ALFIAN MUJANI | IMAM BACHTIAR
[email protected]

Dipilihnya Baranangsiang agar akses lebih mudah untuk ter­integrasi dengan transportasi lainnya. Tadi yang diputuskan adalah Terminal Baranang­siang,” sebut Bima di Kantor Kemenko Per­ekonomian, Jakarta, Rabu (3/6/2015) siang.

Bima hadir pada acara rapat Koordinasi percepatan pembangunan LRT di.Kantor Kemenko Perekonomian bersama Meneg BUMN Rini M Soemarno, Menteri Perenca­naan Pembangunan Nasional (PPN) Andrinof Chaniago, Menteri Pekerjaan Umum dan Perumahan Rakyat (PUPR) Basuki Hadimuljono.

Kemudian juga hadir Gubernur Jawa Barat Ahmad Heryawan, Dirjen Ang­garan Kementerian Keuangan Askolani dan Dirjen Perkeretaapian Kementerian Perhubungan Hermanto Dwiatmoko.

Sebelumnya Presiden Jokowi me­nyaakan tekadnya untuk mempercepat LRT yang membentang dari Bogor hingga Dukuh Atas, dari Bekasi hingga Cawang. Rencana Jokowi ini disambut gembira oleh Walikota Bogor. Menurut Bima, moda transportasi publik yang tersedia antara Jakarta dan Bogor belum memadai.

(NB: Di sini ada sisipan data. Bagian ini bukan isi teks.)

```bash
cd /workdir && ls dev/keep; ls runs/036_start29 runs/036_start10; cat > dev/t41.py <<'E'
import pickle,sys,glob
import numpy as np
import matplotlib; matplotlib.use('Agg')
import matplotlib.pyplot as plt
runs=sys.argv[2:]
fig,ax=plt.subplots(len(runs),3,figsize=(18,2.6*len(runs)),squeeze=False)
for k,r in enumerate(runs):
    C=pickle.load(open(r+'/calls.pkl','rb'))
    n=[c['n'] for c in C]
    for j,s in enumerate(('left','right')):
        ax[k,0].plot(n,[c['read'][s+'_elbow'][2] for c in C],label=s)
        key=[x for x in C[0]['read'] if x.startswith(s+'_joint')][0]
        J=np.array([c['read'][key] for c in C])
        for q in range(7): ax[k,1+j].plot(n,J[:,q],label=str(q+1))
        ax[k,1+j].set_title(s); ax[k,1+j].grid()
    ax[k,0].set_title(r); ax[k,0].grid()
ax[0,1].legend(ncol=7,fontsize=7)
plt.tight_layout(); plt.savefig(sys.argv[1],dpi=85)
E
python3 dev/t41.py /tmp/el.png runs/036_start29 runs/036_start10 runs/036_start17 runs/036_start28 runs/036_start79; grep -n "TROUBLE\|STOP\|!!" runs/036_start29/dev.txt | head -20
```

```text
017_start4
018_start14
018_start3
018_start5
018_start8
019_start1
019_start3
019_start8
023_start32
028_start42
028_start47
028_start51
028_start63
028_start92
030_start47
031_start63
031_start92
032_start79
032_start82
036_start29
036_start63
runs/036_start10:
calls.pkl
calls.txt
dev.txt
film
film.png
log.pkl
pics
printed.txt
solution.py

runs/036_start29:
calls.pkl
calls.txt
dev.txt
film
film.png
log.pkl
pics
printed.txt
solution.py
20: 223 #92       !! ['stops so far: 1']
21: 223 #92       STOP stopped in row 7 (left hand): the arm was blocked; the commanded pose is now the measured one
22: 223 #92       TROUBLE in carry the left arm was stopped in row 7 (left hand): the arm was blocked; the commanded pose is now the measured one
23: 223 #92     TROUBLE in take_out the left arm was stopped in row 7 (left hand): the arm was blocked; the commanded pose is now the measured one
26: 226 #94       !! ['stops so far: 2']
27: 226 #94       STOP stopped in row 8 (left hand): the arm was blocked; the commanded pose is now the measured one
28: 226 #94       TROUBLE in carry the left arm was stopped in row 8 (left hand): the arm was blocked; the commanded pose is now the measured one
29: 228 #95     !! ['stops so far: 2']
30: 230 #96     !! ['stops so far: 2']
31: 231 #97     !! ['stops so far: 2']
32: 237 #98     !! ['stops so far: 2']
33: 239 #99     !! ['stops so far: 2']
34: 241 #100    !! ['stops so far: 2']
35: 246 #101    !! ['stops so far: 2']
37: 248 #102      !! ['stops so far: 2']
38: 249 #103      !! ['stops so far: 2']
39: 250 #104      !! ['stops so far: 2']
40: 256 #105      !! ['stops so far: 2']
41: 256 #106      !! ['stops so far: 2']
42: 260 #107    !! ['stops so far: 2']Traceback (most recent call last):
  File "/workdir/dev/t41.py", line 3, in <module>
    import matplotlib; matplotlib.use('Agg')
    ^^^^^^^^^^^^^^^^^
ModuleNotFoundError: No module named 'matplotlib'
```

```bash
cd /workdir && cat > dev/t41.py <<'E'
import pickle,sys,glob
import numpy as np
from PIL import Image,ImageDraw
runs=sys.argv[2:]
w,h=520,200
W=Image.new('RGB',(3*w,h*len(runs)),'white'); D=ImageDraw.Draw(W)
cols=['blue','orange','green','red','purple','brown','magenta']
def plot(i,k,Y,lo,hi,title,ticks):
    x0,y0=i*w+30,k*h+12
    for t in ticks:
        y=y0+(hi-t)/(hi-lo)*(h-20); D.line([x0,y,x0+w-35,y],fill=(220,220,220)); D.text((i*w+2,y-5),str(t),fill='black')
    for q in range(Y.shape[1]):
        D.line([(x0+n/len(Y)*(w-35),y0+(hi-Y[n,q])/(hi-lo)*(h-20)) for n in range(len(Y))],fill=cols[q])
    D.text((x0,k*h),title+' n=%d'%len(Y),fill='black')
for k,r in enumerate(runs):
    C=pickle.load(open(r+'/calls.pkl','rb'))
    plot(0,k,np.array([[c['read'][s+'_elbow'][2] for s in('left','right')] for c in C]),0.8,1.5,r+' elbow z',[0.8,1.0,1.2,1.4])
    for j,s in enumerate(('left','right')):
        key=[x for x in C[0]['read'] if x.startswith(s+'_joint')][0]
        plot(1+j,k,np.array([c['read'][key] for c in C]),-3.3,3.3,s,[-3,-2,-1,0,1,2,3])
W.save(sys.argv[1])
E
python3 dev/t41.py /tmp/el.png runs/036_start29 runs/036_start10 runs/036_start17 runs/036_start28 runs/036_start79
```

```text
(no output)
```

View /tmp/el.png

Warga Bogor yang setiap hari berak­tivitas ke Jakarta masih belum dapat sa­rana transportasi yang layak. “Commut­er line sekarang itu sudah padat sekali. Keberangkatannya terjadi setiap 6 menit sekali. Volume commuters yang naik di kereta itu juga bisa 200.000. Makanya kita sangat butuh sekali ,” ungkapnya.

Meski demikian, Bima sempat men­gusulkan untuk digunakan terminal baru di area Tanah Baru. Karena menu­rutnya Terminal Baranangsiang sudah cukup padat diisi oleh transportasi lain.

“Kita sedang memecah konsentrasi dan beban kendaraan ke pinggir-ping­gir. Sekarang padat semua. Maka kita sampaikan opsi kedua, nanti LRT selain di Baranangsiang ada di Tanah Baru,” terang doktor Ilmu Politik lulsan Univer­sitas Nasional Australia ini.

Baca Juga :  Gubernur Jabar : Jembatan Gantung Terpanjang di Kabupaten Bogor Diharapkan Tingkatkan Kunjungan Wisata

Menurut Bima, pengguna yang se­lama ini memanfaatkan Terminal Ba­ranangsiang akan berkurang setengahn­ya bila dialihkan ke Tanah Baru. Lahan yang tersedia dan siap untuk dibebas­kan mencapai 5 hektare. “Pasti akan mengurangi, mungkin bisa setengahn­ya. Kalau di Baranangsiang semua kan padat sekali Kota Bogor,” jelas Bima.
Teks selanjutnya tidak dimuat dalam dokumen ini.